Questions raised over Moti Dongor demolition notices

Gov notified it as slum, but Code of Communidade empowers Administrator to demolish

Gov notified it as slum, but Code of Communidade empowers Administrator to demolish  

TEAM HERALD 

teamherald@herald-goa.com

MARGAO: Even as the Administrator of Communidades, South Zone, has completed its exercise of serving demolition notices on the residents of Moti Dongor and adjoining Talsanzor, many an eyebrow is being raised in legal circles over the government’s silence on the notifications notifying Moti Dongor as a slum and the decision to invoke the Goa Land (Prohibition on Construction) Act, 1995, to raze down the structures.

Questions are being raised whether the Administrator of Communidades can demolish all structures on Moti Dongor, including structures existing prior to the coming into force of the Goa Land (Prohibition on Construction) Act in 1995.

Constitutional lawyer Adv Cleofato Coutinho wondered how the authorities could raze down structures atop Moti Dongor under the Goa Land (Prohibition on Construction) Act, 1995, when the Act came into force in 1995.

When this query was posed to the District Collector, South N D Agrawal, he said the notice of removal also speaks of action against the structures on other enabling provision of the law of the land. He, however, could not state why the Administrator of Communidades did not invoke the provisions of the law of the land in the removal notice.

What’s interesting to note is that the Collector said that the Code of Communidade empowers the Administrator to raze down illegal constructions on Communidade land, but had no answer when asked why the authorities did not invoke the provisions of the Code to initiate action against the structures.

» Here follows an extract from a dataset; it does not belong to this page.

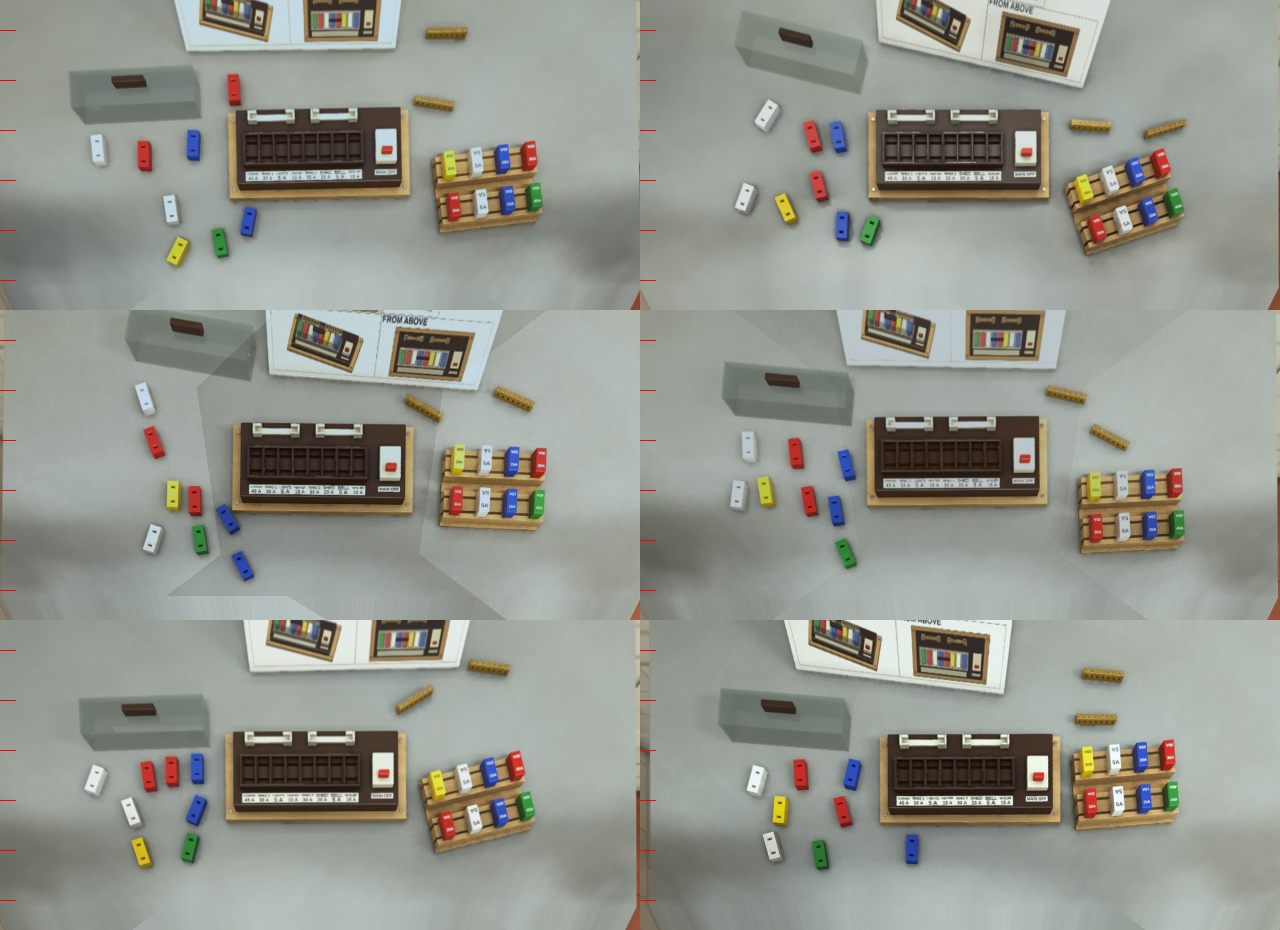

Adv Coutinho also demanded to know how the authorities could go ahead with the demolition when there’s a government notification declaring Moti Dongor a slum. “The notification might have been issued with the intention to provide basic necessities such as water and power, but still the government’s intention was to develop the area as a slum,” he added.

Interestingly, the question whether Moti Dongor was a notified slum or not was not tested in the High Court while hearing the Public Interest Litigation filed by Mumbai-based lawyer, Adv Sanjiv Punalyekar, since the government filed an undertaking that all illegal structures will be identified and razed down.